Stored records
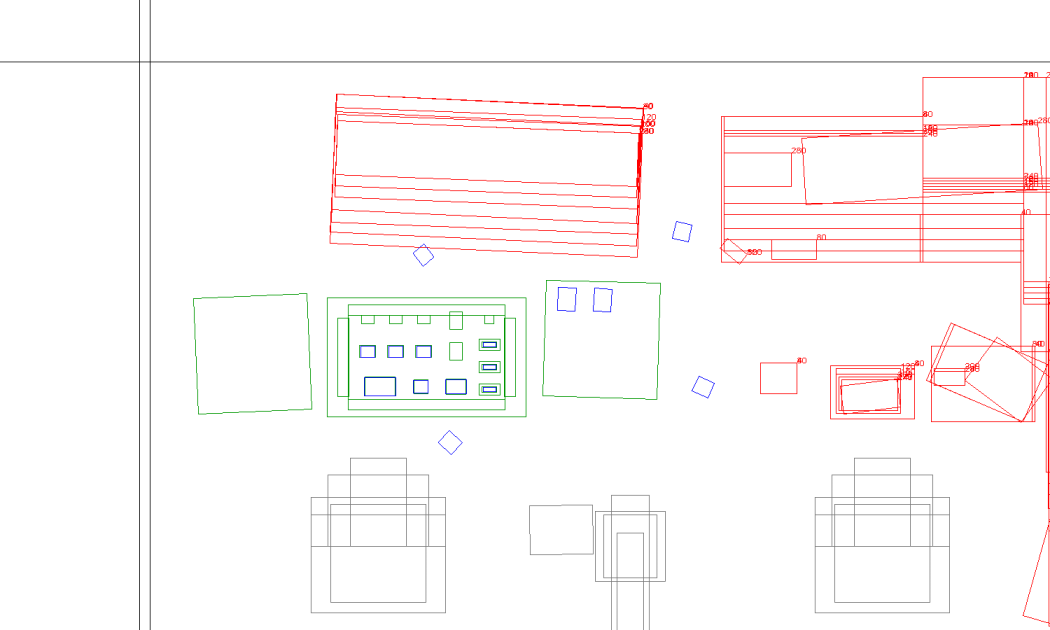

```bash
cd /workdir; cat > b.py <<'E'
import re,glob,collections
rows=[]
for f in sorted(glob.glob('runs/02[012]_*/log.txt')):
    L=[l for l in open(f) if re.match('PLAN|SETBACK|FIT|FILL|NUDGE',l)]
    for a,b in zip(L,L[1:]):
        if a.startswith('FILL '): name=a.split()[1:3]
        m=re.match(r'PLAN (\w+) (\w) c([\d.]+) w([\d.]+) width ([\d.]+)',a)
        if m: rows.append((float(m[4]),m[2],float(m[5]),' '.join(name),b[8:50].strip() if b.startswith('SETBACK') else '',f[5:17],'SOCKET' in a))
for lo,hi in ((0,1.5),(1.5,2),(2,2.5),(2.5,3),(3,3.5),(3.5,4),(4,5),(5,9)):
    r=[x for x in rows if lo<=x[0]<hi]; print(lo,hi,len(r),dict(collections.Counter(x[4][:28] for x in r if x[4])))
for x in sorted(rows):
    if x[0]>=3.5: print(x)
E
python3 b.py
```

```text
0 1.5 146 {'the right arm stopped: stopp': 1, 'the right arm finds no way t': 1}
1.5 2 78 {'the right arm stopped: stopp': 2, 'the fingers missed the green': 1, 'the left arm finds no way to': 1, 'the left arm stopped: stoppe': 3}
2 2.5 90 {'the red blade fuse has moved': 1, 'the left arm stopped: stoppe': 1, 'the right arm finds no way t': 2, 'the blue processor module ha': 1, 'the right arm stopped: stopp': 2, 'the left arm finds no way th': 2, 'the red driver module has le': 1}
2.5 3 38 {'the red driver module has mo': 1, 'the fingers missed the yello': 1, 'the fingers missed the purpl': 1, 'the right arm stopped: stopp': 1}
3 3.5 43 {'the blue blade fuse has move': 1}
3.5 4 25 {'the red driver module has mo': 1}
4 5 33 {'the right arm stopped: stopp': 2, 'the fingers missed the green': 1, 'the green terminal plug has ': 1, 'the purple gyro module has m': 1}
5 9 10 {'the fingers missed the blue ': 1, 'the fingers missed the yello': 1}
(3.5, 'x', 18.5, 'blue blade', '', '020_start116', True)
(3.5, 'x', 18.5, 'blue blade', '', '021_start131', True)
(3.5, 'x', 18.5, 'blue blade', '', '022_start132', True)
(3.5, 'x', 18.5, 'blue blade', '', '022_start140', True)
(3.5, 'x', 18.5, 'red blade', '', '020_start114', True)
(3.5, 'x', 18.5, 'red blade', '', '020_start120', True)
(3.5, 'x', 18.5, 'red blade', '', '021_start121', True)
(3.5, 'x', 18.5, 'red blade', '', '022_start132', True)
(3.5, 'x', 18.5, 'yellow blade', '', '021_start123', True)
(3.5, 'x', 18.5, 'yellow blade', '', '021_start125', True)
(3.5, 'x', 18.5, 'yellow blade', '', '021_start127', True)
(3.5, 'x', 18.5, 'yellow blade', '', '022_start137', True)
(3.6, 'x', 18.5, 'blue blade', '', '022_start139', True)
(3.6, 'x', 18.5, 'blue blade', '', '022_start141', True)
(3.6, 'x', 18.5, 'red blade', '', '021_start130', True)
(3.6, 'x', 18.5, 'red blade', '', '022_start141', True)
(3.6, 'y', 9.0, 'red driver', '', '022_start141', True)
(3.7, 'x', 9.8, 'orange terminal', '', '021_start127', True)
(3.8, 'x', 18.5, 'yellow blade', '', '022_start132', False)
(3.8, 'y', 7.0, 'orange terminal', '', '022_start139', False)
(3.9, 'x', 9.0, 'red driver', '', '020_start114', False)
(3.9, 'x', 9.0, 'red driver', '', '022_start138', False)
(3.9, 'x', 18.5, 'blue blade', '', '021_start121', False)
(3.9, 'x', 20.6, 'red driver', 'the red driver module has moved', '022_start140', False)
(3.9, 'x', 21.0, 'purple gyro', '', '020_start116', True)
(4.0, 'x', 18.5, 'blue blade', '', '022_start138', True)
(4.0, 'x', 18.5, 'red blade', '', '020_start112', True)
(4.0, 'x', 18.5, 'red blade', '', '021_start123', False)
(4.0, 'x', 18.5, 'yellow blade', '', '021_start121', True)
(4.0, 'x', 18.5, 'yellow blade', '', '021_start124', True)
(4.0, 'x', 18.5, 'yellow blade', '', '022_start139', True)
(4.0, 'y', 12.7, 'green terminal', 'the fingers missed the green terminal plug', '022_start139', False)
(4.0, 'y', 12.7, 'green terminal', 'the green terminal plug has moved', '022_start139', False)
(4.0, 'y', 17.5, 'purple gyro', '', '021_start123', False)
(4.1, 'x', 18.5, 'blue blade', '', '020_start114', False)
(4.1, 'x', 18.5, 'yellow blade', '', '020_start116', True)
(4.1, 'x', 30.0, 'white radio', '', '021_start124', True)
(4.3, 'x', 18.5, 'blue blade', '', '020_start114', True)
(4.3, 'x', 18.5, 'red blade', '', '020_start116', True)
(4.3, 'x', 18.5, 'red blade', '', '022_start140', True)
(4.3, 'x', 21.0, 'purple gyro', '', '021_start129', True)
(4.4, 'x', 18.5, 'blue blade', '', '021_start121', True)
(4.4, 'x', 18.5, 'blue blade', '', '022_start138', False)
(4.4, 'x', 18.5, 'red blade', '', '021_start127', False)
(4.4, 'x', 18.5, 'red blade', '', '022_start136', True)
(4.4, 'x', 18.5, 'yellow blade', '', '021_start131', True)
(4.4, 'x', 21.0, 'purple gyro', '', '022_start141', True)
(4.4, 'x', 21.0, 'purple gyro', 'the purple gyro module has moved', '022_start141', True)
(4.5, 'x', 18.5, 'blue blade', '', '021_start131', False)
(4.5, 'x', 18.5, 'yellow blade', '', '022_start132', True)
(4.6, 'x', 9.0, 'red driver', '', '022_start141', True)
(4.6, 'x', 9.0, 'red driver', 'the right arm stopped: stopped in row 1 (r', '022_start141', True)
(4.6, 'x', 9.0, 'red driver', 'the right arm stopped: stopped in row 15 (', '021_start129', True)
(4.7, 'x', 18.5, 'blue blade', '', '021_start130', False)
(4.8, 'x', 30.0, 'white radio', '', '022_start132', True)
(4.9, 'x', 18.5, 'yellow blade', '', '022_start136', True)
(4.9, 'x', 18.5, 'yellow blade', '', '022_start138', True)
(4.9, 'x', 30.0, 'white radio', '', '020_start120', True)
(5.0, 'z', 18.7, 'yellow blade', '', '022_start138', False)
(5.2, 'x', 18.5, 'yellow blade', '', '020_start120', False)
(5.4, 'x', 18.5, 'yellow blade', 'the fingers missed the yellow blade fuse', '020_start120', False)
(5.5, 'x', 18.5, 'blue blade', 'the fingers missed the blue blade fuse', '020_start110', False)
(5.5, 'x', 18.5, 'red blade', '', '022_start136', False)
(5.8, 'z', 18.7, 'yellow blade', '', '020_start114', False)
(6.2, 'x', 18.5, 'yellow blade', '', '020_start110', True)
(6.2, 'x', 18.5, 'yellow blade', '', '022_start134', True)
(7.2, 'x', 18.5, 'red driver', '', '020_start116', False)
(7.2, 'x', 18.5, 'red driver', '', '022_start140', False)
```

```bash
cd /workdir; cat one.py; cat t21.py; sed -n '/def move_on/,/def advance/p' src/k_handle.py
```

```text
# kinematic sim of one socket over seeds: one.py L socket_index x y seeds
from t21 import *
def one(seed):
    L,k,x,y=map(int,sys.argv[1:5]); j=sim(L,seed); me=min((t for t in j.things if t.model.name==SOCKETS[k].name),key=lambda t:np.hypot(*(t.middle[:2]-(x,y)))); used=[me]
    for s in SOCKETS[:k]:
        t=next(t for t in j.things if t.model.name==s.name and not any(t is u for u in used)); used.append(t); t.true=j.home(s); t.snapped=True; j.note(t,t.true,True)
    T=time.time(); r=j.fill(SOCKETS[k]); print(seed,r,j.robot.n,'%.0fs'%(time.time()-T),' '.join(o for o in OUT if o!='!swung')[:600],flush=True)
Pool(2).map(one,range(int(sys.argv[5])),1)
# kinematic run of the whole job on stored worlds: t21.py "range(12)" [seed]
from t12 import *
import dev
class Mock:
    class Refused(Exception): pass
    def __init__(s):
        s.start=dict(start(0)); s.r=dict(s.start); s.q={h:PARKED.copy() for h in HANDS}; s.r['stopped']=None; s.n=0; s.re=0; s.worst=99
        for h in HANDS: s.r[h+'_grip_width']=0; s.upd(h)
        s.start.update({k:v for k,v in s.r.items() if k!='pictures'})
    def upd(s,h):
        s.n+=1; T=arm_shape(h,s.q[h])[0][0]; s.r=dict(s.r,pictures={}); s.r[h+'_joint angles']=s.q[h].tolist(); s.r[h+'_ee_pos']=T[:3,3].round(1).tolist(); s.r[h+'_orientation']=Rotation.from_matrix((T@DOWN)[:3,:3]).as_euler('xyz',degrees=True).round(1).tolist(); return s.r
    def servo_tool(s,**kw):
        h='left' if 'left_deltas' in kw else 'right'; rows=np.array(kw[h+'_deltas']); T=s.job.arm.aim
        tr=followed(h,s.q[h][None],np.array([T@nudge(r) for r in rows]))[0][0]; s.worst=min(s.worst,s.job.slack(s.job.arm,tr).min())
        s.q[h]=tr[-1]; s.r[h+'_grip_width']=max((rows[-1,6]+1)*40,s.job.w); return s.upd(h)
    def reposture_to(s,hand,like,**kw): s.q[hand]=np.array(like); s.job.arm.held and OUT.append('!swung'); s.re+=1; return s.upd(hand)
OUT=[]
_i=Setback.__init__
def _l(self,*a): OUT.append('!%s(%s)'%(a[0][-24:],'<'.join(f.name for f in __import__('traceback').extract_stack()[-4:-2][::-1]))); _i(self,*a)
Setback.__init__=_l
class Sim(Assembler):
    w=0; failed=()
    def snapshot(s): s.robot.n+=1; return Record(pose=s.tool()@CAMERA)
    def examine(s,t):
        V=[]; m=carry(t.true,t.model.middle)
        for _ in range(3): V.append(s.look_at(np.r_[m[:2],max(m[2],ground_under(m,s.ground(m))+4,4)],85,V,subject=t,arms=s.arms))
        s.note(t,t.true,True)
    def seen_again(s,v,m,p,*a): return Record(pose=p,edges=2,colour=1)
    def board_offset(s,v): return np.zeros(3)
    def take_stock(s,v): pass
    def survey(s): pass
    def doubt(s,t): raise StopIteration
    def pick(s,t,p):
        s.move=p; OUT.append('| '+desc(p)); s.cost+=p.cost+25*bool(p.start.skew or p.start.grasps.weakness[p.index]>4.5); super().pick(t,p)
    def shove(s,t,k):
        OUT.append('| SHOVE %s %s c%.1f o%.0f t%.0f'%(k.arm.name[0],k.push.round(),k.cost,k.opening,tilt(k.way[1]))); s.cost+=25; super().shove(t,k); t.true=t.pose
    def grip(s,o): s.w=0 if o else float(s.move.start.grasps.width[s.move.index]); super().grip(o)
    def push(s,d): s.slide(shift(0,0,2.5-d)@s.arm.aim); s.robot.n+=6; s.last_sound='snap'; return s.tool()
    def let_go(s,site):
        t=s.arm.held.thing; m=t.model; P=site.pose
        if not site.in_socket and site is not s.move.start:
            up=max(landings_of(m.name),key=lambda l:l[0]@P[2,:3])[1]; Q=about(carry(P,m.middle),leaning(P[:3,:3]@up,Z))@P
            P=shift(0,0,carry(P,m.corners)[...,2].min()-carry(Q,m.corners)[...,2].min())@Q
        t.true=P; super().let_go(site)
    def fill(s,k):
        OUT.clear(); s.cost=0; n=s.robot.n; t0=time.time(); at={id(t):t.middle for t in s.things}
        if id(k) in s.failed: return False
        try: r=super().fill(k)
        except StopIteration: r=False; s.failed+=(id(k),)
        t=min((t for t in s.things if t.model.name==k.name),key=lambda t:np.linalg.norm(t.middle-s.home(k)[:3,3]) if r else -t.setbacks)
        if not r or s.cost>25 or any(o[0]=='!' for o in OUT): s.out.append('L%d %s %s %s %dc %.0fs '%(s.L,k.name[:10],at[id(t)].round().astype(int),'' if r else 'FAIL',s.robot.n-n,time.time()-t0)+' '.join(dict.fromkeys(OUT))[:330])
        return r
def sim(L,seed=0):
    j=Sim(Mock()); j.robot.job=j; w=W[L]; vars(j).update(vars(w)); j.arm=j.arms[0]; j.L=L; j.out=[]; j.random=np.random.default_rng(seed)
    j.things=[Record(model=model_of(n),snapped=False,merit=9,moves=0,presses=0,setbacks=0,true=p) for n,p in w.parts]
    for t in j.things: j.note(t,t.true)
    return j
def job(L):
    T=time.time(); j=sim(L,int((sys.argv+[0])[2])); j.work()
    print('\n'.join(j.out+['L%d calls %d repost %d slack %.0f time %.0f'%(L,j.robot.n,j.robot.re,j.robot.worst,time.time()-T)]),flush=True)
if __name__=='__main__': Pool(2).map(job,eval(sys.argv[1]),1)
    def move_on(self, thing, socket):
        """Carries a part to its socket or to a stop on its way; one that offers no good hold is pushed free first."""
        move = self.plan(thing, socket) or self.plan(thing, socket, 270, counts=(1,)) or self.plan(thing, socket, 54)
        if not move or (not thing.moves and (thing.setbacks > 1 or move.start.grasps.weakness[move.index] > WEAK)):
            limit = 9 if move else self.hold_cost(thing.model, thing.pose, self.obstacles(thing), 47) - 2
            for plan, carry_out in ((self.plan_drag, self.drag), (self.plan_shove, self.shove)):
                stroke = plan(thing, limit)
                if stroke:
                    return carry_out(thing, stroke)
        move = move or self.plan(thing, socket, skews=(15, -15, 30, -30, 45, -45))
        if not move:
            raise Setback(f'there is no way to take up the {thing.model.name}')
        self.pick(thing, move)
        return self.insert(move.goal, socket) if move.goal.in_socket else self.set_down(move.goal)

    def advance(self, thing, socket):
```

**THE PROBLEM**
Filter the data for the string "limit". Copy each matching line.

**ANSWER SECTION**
            limit = 9 if move else self.hold_cost(thing.model, thing.pose, self.obstacles(thing), 47) - 2
                stroke = plan(thing, limit)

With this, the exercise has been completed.